Sehingga, pasar yang disurvei itu adalah pasar yang lokasinya dekat
dengan kawasan industri.
Anggota Dewan Pengupahan Nasional (Depenas) dari unsur
pekerja, Subianto, mengatakan UU Ketenagakerjaan secara tegas
mengamanatkan kebutuhan hidup yang layak harus diterima pekerja.
Namun, dalam Permenakertrans KHL itu direduksi sehingga yang
diatur hanya pencapaian KHL.
Akibatnya, dialog tripartit yang terbangun tidak dilandasi
kejujuran dan keadilan.
"Pemerintah berselingkuh dengan pengusaha dan menindas pekerja,"
tukasnya.
Kemudian, Sekjen KSPSI itu mengusulkan agar Dewan
Pengupahan hanya ada di tingkat nasional. Sebab, pekerja di daerah
tidak semuanya terorganisasi dengan baik. Sehingga, kurang
berperan signifikan dalam Dewan Pengupahan.
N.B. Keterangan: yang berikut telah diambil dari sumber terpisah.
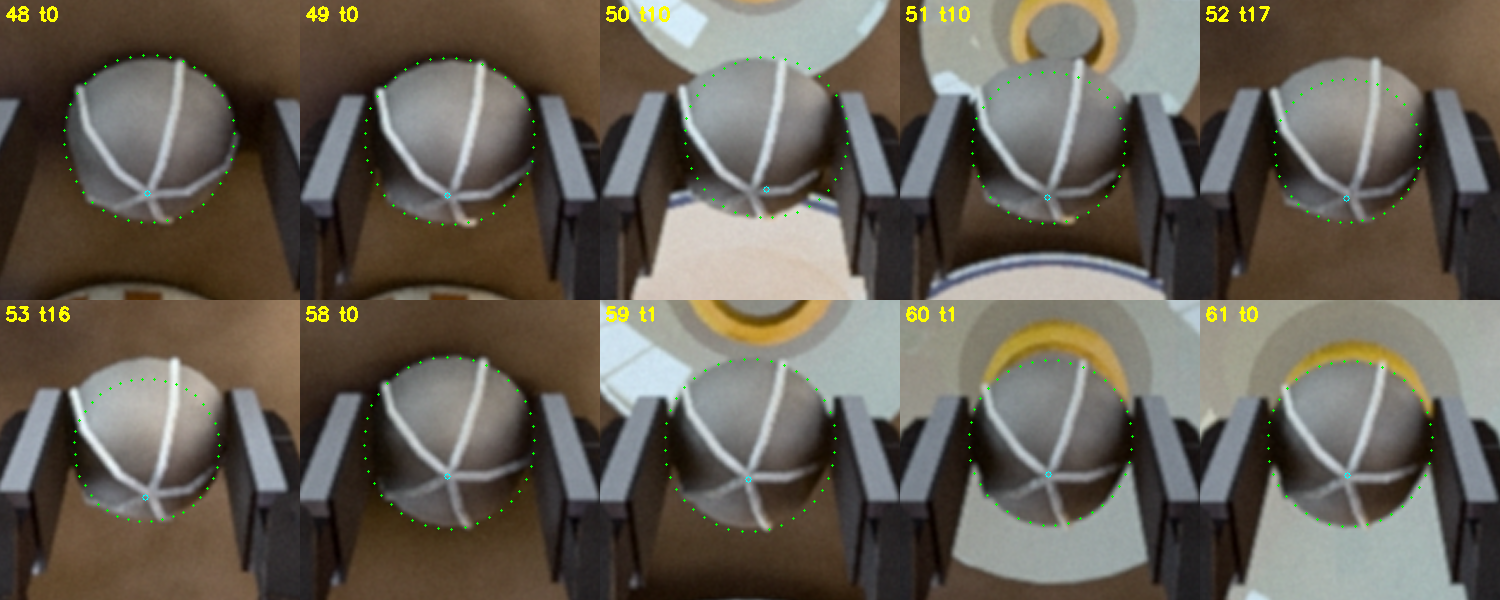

Akibatnya, upah
minimum yang dihasilkan antar daerah tak jarang mengalami
ketimpangan signifikan.
Menurutnya, dengan Dewan Pengupahan yang terpusat,
ketimpangan upah minimum antar daerah itu dapat dikoreksi.
Dosen Fakultas Hukum Universitas Atma Jaya, Daniel Yusmik, menilai
selama ini UU Ketenagakerjaan tidak efektif karena PP
Pengupahan belum ada. Itu pertanda selama ini pemerintah
tidak fokus untuk memanusiakan pekerja. Hal itu terlihat jelas
dalam RPP Pengupahan.
 "Jika dihitung sejak 2003 berarti sudah 11 tahun UU Ketenagakerjaan
tidak efektif," tuturnya.
Yusmik melihat posisi pekerja dan pengusaha tidak setara. Posisi
pekerja jauh lebih lemah ketimbang pengusaha atau pemberi kerja. Posisi pekerja baru
setara jika tergabung dalam Serikat Pekerja. Itu pun hanya
setara saat melakukan negosiasi
dengan pengusaha, seperti membentuk Perjanjian KerjaBersama (PKB).
Selain itu Yusmik menyorot pasal 35 RPP Pengupahan yang mengatur
tentang penetapan upah minimum. Menurutnya, pasal itu harus
menegaskan penetapan upah minimum provinsi oleh Gubernur.
Tidak perlu ada penambahan frasa
"dan/atau upah minimum kabupaten/kota."